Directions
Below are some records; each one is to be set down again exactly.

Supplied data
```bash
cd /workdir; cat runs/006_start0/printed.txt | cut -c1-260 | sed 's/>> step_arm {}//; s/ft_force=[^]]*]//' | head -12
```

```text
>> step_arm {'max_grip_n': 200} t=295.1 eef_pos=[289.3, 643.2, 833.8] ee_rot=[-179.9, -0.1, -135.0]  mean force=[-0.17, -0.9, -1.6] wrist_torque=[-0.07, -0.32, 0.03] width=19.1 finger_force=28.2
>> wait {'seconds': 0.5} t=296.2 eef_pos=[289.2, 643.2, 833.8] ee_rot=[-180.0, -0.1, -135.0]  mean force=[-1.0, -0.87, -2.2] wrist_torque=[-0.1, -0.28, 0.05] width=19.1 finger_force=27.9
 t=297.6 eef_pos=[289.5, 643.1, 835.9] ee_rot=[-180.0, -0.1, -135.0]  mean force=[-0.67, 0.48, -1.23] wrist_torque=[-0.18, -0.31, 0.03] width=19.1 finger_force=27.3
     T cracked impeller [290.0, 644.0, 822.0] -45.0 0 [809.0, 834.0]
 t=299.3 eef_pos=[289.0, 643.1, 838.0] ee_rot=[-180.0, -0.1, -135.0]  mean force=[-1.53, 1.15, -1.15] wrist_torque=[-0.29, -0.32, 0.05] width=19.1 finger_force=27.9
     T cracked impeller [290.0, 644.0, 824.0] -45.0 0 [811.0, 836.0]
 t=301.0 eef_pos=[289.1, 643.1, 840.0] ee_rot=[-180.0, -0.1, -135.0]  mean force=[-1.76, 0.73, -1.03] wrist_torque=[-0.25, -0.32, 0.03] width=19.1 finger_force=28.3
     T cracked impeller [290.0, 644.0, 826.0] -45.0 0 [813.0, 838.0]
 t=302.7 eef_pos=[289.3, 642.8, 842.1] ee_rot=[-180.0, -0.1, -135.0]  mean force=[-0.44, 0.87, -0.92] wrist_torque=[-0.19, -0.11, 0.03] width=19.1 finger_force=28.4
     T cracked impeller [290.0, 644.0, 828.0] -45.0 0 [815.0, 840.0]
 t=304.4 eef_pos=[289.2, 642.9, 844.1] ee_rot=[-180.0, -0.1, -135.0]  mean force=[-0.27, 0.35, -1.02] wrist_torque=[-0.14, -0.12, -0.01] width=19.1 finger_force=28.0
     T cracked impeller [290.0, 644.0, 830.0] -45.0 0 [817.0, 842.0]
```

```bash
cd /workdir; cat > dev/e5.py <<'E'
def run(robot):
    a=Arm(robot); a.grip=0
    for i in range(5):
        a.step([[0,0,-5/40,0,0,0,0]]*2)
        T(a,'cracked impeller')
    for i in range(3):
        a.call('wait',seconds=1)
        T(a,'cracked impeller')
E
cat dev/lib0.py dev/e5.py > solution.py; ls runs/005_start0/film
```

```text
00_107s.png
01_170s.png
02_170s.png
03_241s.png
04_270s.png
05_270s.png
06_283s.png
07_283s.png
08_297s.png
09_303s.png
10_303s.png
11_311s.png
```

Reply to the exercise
```bash
cd /workdir; cat runs/006_start0/printed.txt | cut -c1-260 | sed 's/>> step_arm {}//; s/ft_force=[^]]*]//' | head -12
```

```text
>> step_arm {'max_grip_n': 200} t=295.1 eef_pos=[289.3, 643.2, 833.8] ee_rot=[-179.9, -0.1, -135.0]  mean force=[-0.17, -0.9, -1.6] wrist_torque=[-0.07, -0.32, 0.03] width=19.1 finger_force=28.2
>> wait {'seconds': 0.5} t=296.2 eef_pos=[289.2, 643.2, 833.8] ee_rot=[-180.0, -0.1, -135.0]  mean force=[-1.0, -0.87, -2.2] wrist_torque=[-0.1, -0.28, 0.05] width=19.1 finger_force=27.9
 t=297.6 eef_pos=[289.5, 643.1, 835.9] ee_rot=[-180.0, -0.1, -135.0]  mean force=[-0.67, 0.48, -1.23] wrist_torque=[-0.18, -0.31, 0.03] width=19.1 finger_force=27.3
     T cracked impeller [290.0, 644.0, 822.0] -45.0 0 [809.0, 834.0]
 t=299.3 eef_pos=[289.0, 643.1, 838.0] ee_rot=[-180.0, -0.1, -135.0]  mean force=[-1.53, 1.15, -1.15] wrist_torque=[-0.29, -0.32, 0.05] width=19.1 finger_force=27.9
     T cracked impeller [290.0, 644.0, 824.0] -45.0 0 [811.0, 836.0]
 t=301.0 eef_pos=[289.1, 643.1, 840.0] ee_rot=[-180.0, -0.1, -135.0]  mean force=[-1.76, 0.73, -1.03] wrist_torque=[-0.25, -0.32, 0.03] width=19.1 finger_force=28.3
     T cracked impeller [290.0, 644.0, 826.0] -45.0 0 [813.0, 838.0]
 t=302.7 eef_pos=[289.3, 642.8, 842.1] ee_rot=[-180.0, -0.1, -135.0]  mean force=[-0.44, 0.87, -0.92] wrist_torque=[-0.19, -0.11, 0.03] width=19.1 finger_force=28.4
     T cracked impeller [290.0, 644.0, 828.0] -45.0 0 [815.0, 840.0]
 t=304.4 eef_pos=[289.2, 642.9, 844.1] ee_rot=[-180.0, -0.1, -135.0]  mean force=[-0.27, 0.35, -1.02] wrist_torque=[-0.14, -0.12, -0.01] width=19.1 finger_force=28.0
     T cracked impeller [290.0, 644.0, 830.0] -45.0 0 [817.0, 842.0]
```

```bash
cd /workdir; cat > dev/e5.py <<'E'
def run(robot):
    a=Arm(robot); a.grip=0
    for i in range(5):
        a.step([[0,0,-5/40,0,0,0,0]]*2)
        T(a,'cracked impeller')
    for i in range(3):
        a.call('wait',seconds=1)
        T(a,'cracked impeller')
E
cat dev/lib0.py dev/e5.py > solution.py; ls runs/005_start0/film
```

```text
00_107s.png
01_170s.png
02_170s.png
03_241s.png
04_270s.png
05_270s.png
06_283s.png
07_283s.png
08_297s.png
09_303s.png
10_303s.png
11_311s.png
```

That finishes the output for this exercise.